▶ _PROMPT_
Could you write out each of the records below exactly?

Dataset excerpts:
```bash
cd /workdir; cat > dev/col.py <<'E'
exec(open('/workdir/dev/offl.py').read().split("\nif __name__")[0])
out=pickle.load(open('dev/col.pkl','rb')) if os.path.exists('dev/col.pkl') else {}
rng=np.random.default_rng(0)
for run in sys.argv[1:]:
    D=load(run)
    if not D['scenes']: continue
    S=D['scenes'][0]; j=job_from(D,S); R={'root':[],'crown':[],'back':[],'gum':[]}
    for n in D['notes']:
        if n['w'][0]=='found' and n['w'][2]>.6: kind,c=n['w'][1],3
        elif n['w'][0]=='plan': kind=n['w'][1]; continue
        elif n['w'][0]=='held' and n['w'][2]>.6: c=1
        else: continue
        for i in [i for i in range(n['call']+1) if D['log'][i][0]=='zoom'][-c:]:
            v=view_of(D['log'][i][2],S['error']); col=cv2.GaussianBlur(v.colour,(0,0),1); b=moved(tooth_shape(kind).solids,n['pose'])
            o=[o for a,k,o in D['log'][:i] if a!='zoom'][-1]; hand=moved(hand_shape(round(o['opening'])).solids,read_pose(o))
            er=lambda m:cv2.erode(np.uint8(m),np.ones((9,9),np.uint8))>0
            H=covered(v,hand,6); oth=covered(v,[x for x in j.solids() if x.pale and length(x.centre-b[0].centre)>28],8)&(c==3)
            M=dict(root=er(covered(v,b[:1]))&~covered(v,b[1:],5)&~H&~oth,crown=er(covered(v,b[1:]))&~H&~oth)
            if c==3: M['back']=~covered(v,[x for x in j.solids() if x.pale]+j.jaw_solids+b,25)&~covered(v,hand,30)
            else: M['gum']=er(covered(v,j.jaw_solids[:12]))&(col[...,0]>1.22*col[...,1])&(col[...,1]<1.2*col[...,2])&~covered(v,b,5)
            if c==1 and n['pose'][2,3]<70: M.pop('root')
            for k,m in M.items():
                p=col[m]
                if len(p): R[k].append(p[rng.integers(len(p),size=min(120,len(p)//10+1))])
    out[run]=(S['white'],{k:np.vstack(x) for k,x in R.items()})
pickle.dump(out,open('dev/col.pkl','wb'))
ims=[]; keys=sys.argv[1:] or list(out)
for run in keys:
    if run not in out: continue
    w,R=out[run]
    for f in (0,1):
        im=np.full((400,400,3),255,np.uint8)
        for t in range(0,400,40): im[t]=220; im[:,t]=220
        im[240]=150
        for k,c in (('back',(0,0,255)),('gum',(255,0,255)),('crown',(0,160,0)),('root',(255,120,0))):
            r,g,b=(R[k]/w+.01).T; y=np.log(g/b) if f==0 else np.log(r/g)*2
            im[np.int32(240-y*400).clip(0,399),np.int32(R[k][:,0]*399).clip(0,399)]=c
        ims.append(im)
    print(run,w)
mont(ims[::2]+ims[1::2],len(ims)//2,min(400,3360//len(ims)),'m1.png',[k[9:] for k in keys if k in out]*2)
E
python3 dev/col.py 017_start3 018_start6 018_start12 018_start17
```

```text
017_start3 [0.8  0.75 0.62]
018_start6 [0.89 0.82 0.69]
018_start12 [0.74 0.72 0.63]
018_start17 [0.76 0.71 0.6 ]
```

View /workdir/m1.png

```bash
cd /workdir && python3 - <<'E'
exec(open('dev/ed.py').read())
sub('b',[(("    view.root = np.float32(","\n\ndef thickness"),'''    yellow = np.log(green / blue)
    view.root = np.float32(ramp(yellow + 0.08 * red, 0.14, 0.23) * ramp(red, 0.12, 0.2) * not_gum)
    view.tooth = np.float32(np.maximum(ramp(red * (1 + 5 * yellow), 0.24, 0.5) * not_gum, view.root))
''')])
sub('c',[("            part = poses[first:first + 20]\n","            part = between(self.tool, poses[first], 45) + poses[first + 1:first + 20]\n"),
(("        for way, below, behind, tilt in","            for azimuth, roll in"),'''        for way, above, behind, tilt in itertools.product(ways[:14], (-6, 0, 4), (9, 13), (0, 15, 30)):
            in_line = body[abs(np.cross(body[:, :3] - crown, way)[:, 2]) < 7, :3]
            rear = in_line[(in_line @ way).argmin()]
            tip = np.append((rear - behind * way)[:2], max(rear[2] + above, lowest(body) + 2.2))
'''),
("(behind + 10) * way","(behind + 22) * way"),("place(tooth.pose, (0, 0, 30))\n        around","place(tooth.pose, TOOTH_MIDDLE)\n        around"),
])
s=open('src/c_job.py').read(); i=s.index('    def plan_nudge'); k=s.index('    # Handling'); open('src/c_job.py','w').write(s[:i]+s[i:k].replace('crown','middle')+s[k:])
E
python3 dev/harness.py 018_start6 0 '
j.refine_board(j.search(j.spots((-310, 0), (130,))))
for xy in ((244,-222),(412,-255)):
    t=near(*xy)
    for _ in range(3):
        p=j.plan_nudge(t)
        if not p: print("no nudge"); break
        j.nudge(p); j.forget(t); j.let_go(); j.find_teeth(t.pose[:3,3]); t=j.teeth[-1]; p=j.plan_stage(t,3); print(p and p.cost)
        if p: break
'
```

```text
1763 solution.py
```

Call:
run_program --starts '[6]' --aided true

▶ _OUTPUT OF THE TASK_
```bash
cd /workdir; cat > dev/col.py <<'E'
exec(open('/workdir/dev/offl.py').read().split("\nif __name__")[0])
out=pickle.load(open('dev/col.pkl','rb')) if os.path.exists('dev/col.pkl') else {}
rng=np.random.default_rng(0)
for run in sys.argv[1:]:
    D=load(run)
    if not D['scenes']: continue
    S=D['scenes'][0]; j=job_from(D,S); R={'root':[],'crown':[],'back':[],'gum':[]}
    for n in D['notes']:
        if n['w'][0]=='found' and n['w'][2]>.6: kind,c=n['w'][1],3
        elif n['w'][0]=='plan': kind=n['w'][1]; continue
        elif n['w'][0]=='held' and n['w'][2]>.6: c=1
        else: continue
        for i in [i for i in range(n['call']+1) if D['log'][i][0]=='zoom'][-c:]:
            v=view_of(D['log'][i][2],S['error']); col=cv2.GaussianBlur(v.colour,(0,0),1); b=moved(tooth_shape(kind).solids,n['pose'])
            o=[o for a,k,o in D['log'][:i] if a!='zoom'][-1]; hand=moved(hand_shape(round(o['opening'])).solids,read_pose(o))
            er=lambda m:cv2.erode(np.uint8(m),np.ones((9,9),np.uint8))>0
            H=covered(v,hand,6); oth=covered(v,[x for x in j.solids() if x.pale and length(x.centre-b[0].centre)>28],8)&(c==3)
            M=dict(root=er(covered(v,b[:1]))&~covered(v,b[1:],5)&~H&~oth,crown=er(covered(v,b[1:]))&~H&~oth)
            if c==3: M['back']=~covered(v,[x for x in j.solids() if x.pale]+j.jaw_solids+b,25)&~covered(v,hand,30)
            else: M['gum']=er(covered(v,j.jaw_solids[:12]))&(col[...,0]>1.22*col[...,1])&(col[...,1]<1.2*col[...,2])&~covered(v,b,5)
            if c==1 and n['pose'][2,3]<70: M.pop('root')
            for k,m in M.items():
                p=col[m]
                if len(p): R[k].append(p[rng.integers(len(p),size=min(120,len(p)//10+1))])
    out[run]=(S['white'],{k:np.vstack(x) for k,x in R.items()})
pickle.dump(out,open('dev/col.pkl','wb'))
ims=[]; keys=sys.argv[1:] or list(out)
for run in keys:
    if run not in out: continue
    w,R=out[run]
    for f in (0,1):
        im=np.full((400,400,3),255,np.uint8)
        for t in range(0,400,40): im[t]=220; im[:,t]=220
        im[240]=150
        for k,c in (('back',(0,0,255)),('gum',(255,0,255)),('crown',(0,160,0)),('root',(255,120,0))):
            r,g,b=(R[k]/w+.01).T; y=np.log(g/b) if f==0 else np.log(r/g)*2
            im[np.int32(240-y*400).clip(0,399),np.int32(R[k][:,0]*399).clip(0,399)]=c
        ims.append(im)
    print(run,w)
mont(ims[::2]+ims[1::2],len(ims)//2,min(400,3360//len(ims)),'m1.png',[k[9:] for k in keys if k in out]*2)
E
python3 dev/col.py 017_start3 018_start6 018_start12 018_start17
```

```text
017_start3 [0.8  0.75 0.62]
018_start6 [0.89 0.82 0.69]
018_start12 [0.74 0.72 0.63]
018_start17 [0.76 0.71 0.6 ]
```

View /workdir/m1.png

```bash
cd /workdir && python3 - <<'E'
exec(open('dev/ed.py').read())
sub('b',[(("    view.root = np.float32(","\n\ndef thickness"),'''    yellow = np.log(green / blue)
    view.root = np.float32(ramp(yellow + 0.08 * red, 0.14, 0.23) * ramp(red, 0.12, 0.2) * not_gum)
    view.tooth = np.float32(np.maximum(ramp(red * (1 + 5 * yellow), 0.24, 0.5) * not_gum, view.root))
''')])
sub('c',[("            part = poses[first:first + 20]\n","            part = between(self.tool, poses[first], 45) + poses[first + 1:first + 20]\n"),
(("        for way, below, behind, tilt in","            for azimuth, roll in"),'''        for way, above, behind, tilt in itertools.product(ways[:14], (-6, 0, 4), (9, 13), (0, 15, 30)):
            in_line = body[abs(np.cross(body[:, :3] - crown, way)[:, 2]) < 7, :3]
            rear = in_line[(in_line @ way).argmin()]
            tip = np.append((rear - behind * way)[:2], max(rear[2] + above, lowest(body) + 2.2))
'''),
("(behind + 10) * way","(behind + 22) * way"),("place(tooth.pose, (0, 0, 30))\n        around","place(tooth.pose, TOOTH_MIDDLE)\n        around"),
])
s=open('src/c_job.py').read(); i=s.index('    def plan_nudge'); k=s.index('    # Handling'); open('src/c_job.py','w').write(s[:i]+s[i:k].replace('crown','middle')+s[k:])
E
python3 dev/harness.py 018_start6 0 '
j.refine_board(j.search(j.spots((-310, 0), (130,))))
for xy in ((244,-222),(412,-255)):
    t=near(*xy)
    for _ in range(3):
        p=j.plan_nudge(t)
        if not p: print("no nudge"); break
        j.nudge(p); j.forget(t); j.let_go(); j.find_teeth(t.pose[:3,3]); t=j.teeth[-1]; p=j.plan_stage(t,3); print(p and p.cost)
        if p: break
'
```

```text
1763 solution.py
```

Call:
run_program --starts '[6]' --aided true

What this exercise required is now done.